Si Bolivia estuviera gobernada por una organización política, que respeta el Estado de Derecho, que no es otra cosa que el respeto a la ley, esta política económica y de represión social, sería muy fácil desactivarla. Pero no es así. Tenemos a una organización criminal que asume el papel de organización política, para preservar sus intereses. Controla los poderes del Estado, incluidas las Fuerzas Armadas y la Policía Nacional. Esto le permite judicializar acciones que son violatorias de la ley, sin ningún control ni fiscalización.

El gobierno de Arce-Morales-Choquehuanca, tiene protección internacional brindada por Cuba, Venezuela, Nicaragua, México y Argentina, no es poco. Con este escudo internacional llevan a cabo las políticas dictadas desde La Habana sin ninguna discusión. Es pues Cuba el centro ideológico-delincuencial, el vientre del que nacen los gobiernos populistas conformados en el Foro de Sau Paulo. Con esta cobertura, el gobierno boliviano gatilla las balas antidemocráticas y procederá a desactivar el control político de Santa Cruz, Potosí, Tarija y Cochabamba. Es cuestión de pocos meses.

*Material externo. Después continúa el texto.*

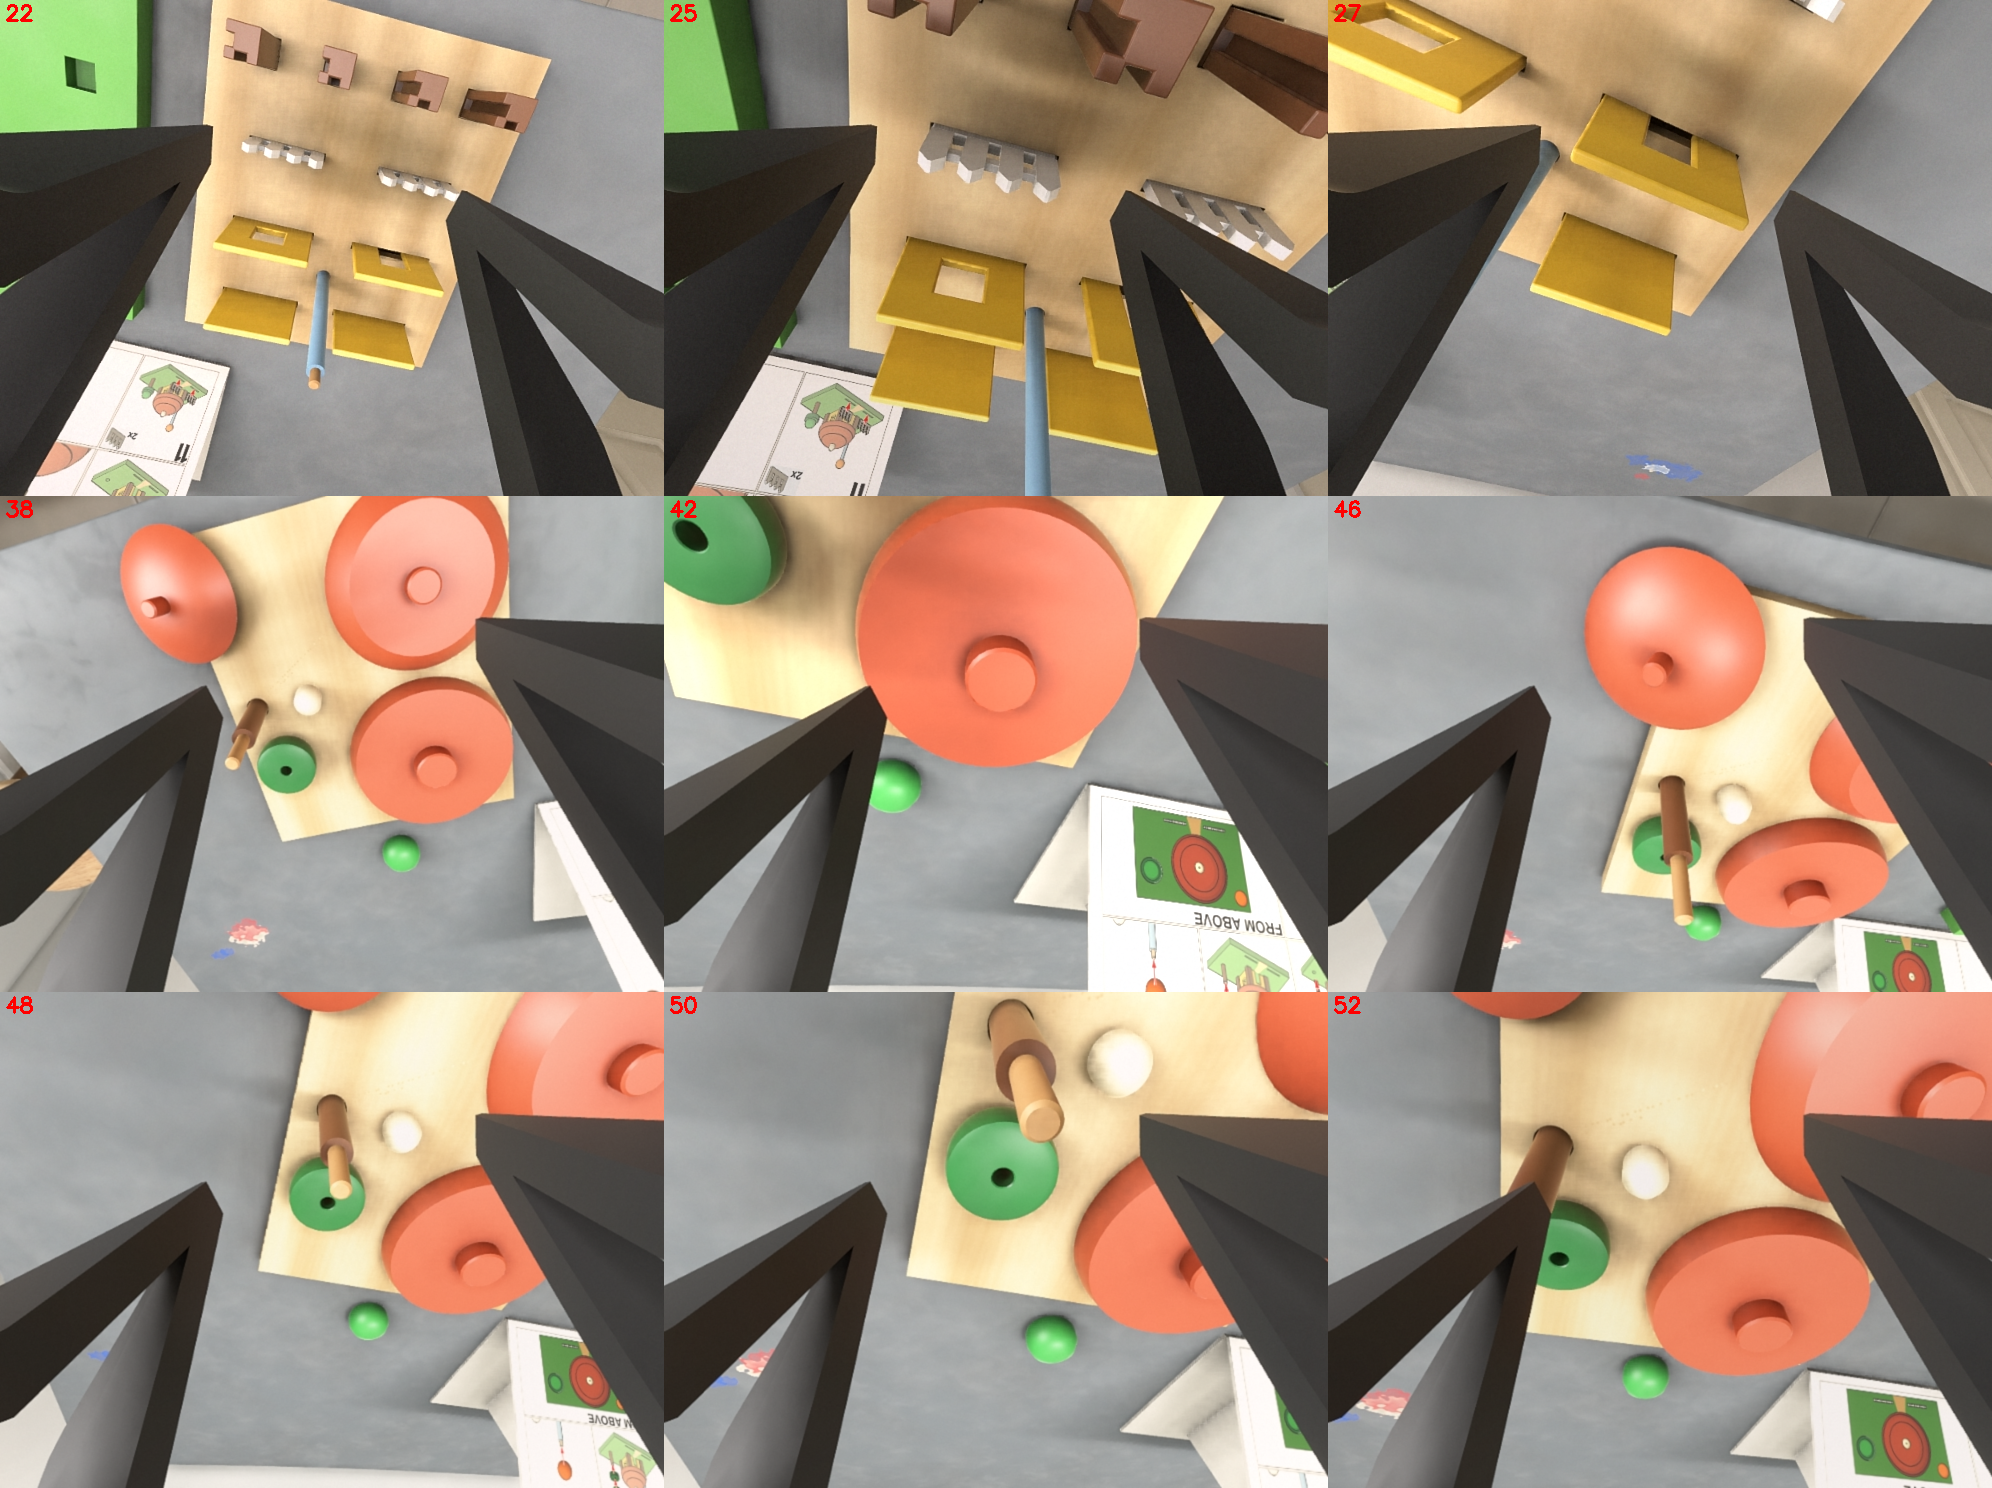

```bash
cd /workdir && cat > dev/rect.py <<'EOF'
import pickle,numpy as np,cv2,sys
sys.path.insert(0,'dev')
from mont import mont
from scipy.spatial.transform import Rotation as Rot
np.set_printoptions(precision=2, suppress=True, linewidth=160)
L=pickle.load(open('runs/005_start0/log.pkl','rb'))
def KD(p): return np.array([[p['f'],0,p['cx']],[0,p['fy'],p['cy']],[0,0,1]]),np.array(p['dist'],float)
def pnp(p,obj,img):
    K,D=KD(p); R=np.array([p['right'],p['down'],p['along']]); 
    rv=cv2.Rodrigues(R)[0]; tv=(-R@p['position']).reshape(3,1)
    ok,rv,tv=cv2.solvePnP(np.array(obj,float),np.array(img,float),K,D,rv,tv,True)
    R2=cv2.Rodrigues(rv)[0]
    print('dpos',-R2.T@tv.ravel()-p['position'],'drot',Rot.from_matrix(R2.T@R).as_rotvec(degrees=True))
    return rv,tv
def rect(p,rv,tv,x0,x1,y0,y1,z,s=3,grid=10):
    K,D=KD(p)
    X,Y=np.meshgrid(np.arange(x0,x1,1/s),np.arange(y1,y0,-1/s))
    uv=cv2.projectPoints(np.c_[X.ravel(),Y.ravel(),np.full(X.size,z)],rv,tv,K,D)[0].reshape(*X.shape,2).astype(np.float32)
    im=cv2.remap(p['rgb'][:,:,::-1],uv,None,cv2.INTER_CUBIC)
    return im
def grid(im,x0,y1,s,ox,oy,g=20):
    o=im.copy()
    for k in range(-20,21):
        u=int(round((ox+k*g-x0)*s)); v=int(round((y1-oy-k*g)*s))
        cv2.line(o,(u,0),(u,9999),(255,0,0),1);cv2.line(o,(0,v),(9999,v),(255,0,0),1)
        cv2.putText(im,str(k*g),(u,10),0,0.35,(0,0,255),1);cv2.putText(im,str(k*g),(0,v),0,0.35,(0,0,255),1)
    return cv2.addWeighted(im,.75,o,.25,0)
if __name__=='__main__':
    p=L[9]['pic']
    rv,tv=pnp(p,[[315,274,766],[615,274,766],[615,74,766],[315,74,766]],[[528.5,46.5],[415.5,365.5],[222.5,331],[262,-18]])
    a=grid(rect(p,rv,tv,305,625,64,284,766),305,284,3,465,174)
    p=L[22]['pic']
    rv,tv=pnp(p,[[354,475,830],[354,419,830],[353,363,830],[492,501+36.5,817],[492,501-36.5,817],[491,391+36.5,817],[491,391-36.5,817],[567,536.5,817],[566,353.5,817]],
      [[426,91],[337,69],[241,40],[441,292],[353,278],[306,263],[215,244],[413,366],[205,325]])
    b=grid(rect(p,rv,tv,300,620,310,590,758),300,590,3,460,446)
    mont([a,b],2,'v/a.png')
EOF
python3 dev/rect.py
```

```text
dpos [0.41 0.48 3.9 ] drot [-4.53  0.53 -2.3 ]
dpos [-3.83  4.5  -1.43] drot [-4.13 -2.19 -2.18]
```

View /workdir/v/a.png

A la urgencia de contención económica se suma la otra, la de garantizar el retorno de Evo Morales como una muestra del poder del Foro y de la expansión a la que apuestan en la región.

La resistencia social democrática boliviana no debe perder de vista esto. No se enfrentan solo al gobierno, sino a un frente político que actúa como cartel del crimen organizado y esta realidad obliga a demandar el apoyo y asistencia de las democracias en el mundo.